The sign picturing a star was also used to denote heaven or god, since the celestial realm was considered an abode of the gods. At the earliest stage numbers were not depicted in the abstract (for example, five) but were inextricably linked to the item being counted (for example, five grain rations).

This way of conceptualizing numbers derived from the token system, in which each token simultaneously indicated quantity and identity of the object represented. Later development, however, led to abstract, context-independent numerical signs.

A basic cuneiform sign could be qualified by etching hatched lines over the part to be accentuated, a procedure known as gunification. In this manner, by etching the appropriate place on the sign for head, a new sign for mouth could be signified. Furthermore, combining two or more existing signs may create new signs.

The sign for woman closely juxtaposed with the sign for foreign land yielded the sign for slave woman. Thus, the sign for bread within the sign for mouth resulted in a new sign meaning to eat. Logographic writing of the signs can obscure the language used in a cuneiform text. This means that each sign represents a word and, thus, gives no indication of how that word is to be pronounced.

For example, the sign for king could be read in Sumerian as lugal or in Akkadian as sharrum. Indeed, the earliest use of cuneiform was merely mnemonic and not as a visual means to represent spoken language. In some archaic texts the signs even seem to be written in a random order, showing no attempt to reflect the linear sequence of spoken language.

Nonetheless, the language of the Uruk tablets is shown to be Sumerian because of rebus writing, whereby a sign is used to represent different words or grammatical forms with the same pronunciation. For example, the sign for arrow (pronounced as “ti”) also has the meaning life. This would make sense only in Sumerian, where the word life is pronounced as “ti.”

The total number of cuneiform signs is limited by polyphony, the case that a single sign may be read in different ways. Thus, the sign picturing a human foot could be read in Sumerian as gin (to walk), gub (to stand), or tum (to bring). Such ambiguity in meaning is sometimes clarified by the use of a determinative sign, which indicates the semantic category that the word belongs to.

For example, the same sign could mean “day,” “Sun,” or even “sun god.” By attaching the god determinative before this sign, the meaning becomes unequivocal. Conversely, cuneiform has cases of homophony, whereby different signs share the same pronunciation.

The use of logograms (word signs) for verbs suited the Sumerian language, which varied by adding affixes to an unchanged verbal root. By contrast, Akkadian inflected its verbs in such a way that could not be expressed by using the same cuneiform sign. Accordingly, with the spread of Akkadian in Mesopotamia, there was pressure to apply the rebus principle to cuneiform signs so that they indicated syllables instead of whole words.

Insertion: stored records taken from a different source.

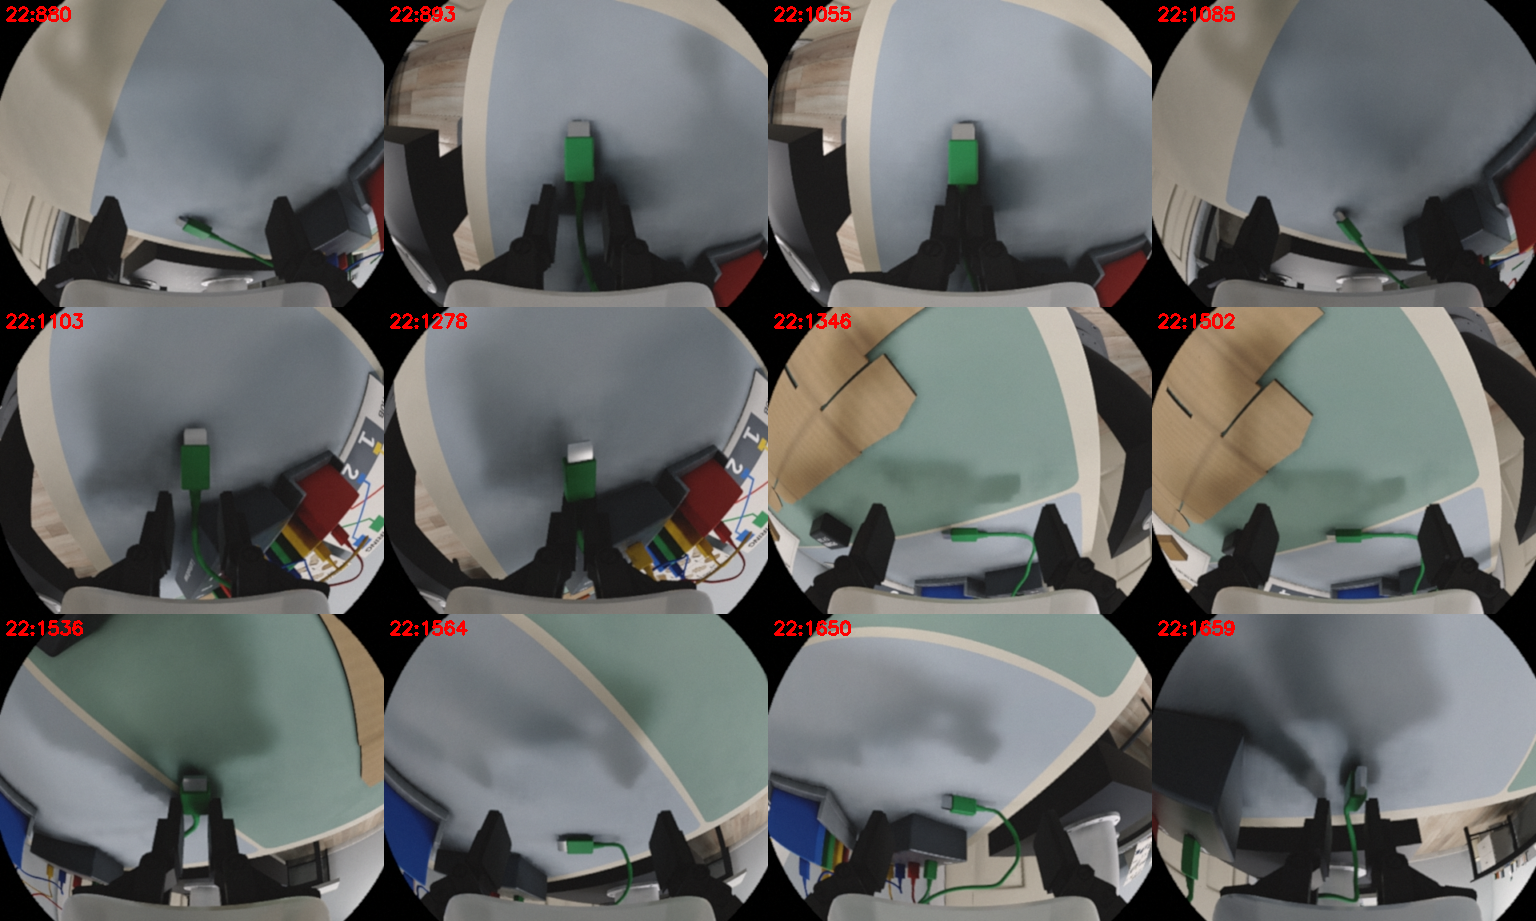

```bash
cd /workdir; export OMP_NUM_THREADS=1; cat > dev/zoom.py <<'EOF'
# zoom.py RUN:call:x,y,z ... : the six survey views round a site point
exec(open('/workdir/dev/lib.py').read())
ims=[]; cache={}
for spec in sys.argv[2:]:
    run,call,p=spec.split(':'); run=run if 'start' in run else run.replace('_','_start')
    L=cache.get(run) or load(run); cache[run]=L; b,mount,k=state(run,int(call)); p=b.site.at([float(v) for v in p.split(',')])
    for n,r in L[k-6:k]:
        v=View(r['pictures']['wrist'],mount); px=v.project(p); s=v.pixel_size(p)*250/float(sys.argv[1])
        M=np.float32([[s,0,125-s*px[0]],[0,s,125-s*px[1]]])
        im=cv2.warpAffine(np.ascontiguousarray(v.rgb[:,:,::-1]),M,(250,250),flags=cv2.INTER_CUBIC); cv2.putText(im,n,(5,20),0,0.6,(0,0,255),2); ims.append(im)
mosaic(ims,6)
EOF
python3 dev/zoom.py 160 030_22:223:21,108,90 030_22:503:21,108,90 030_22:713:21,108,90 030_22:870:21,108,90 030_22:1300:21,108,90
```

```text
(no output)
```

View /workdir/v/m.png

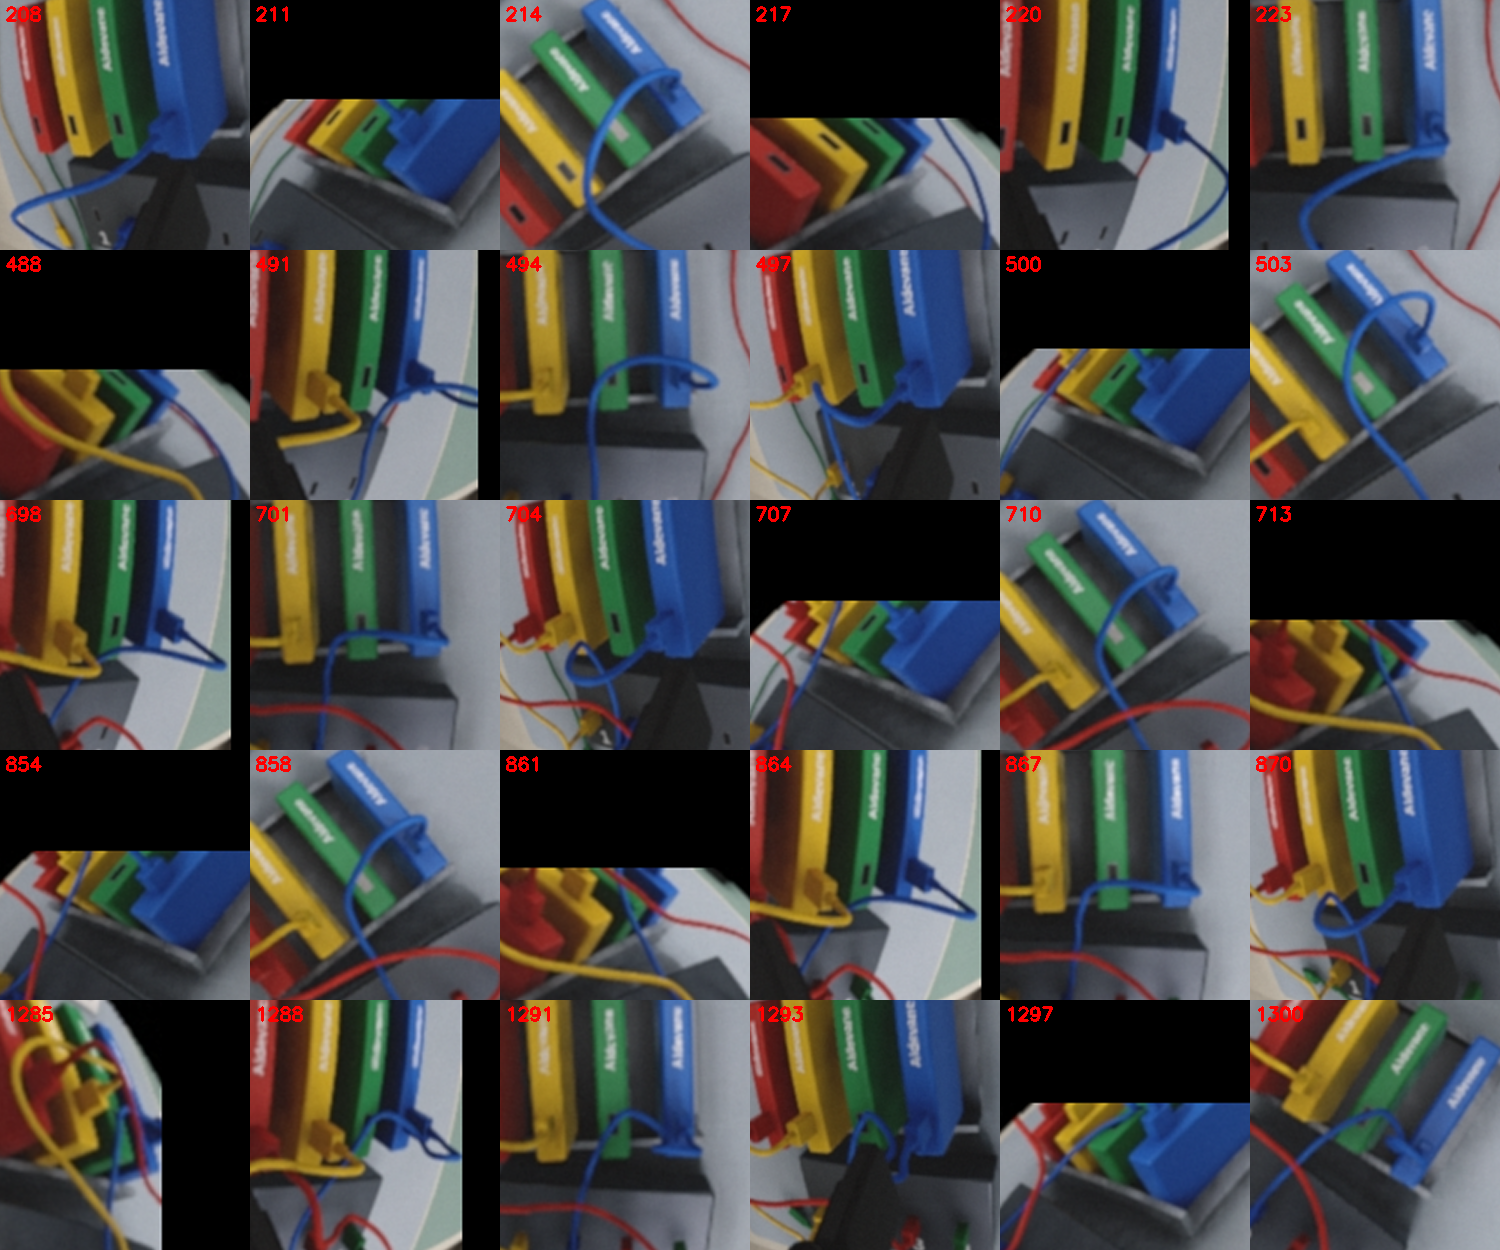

For example, the Akkadian verb “he gave” (pronounced as “iddin”) could be expressed by a sequence of these three syllable signs: id + di + in. This procedure preserved in writing the vowels of Akkadian, in contrast to the use of purely consonantal alphabetic scripts for several other Semitic languages. In the third millennium b.c.e. cuneiform was also used for the Semitic language at Ebla in northern Syria, as well as the Elamite language in western Iran.

With Akkadian’s ascendancy as the lingua franca, the use of cuneiform spread as far as Egypt. Hittite, Hurrian, and Urartian documents have all been found in cuneiform script. When early pictograms are oriented to a position natural to the objects they depict, the signs appear in columns from top to bottom, and the columns are read from right to left.

However, at some point in time, cuneiform signs experienced a 90-degree rotation in the counterclockwise direction (i.e., signs were now read in each row from left to right, and the rows read from top to bottom). The flexibility, with which tablets would be rotated during cuneiform writing, may have helped ancient scribes become familiar with reading signs in different orientations.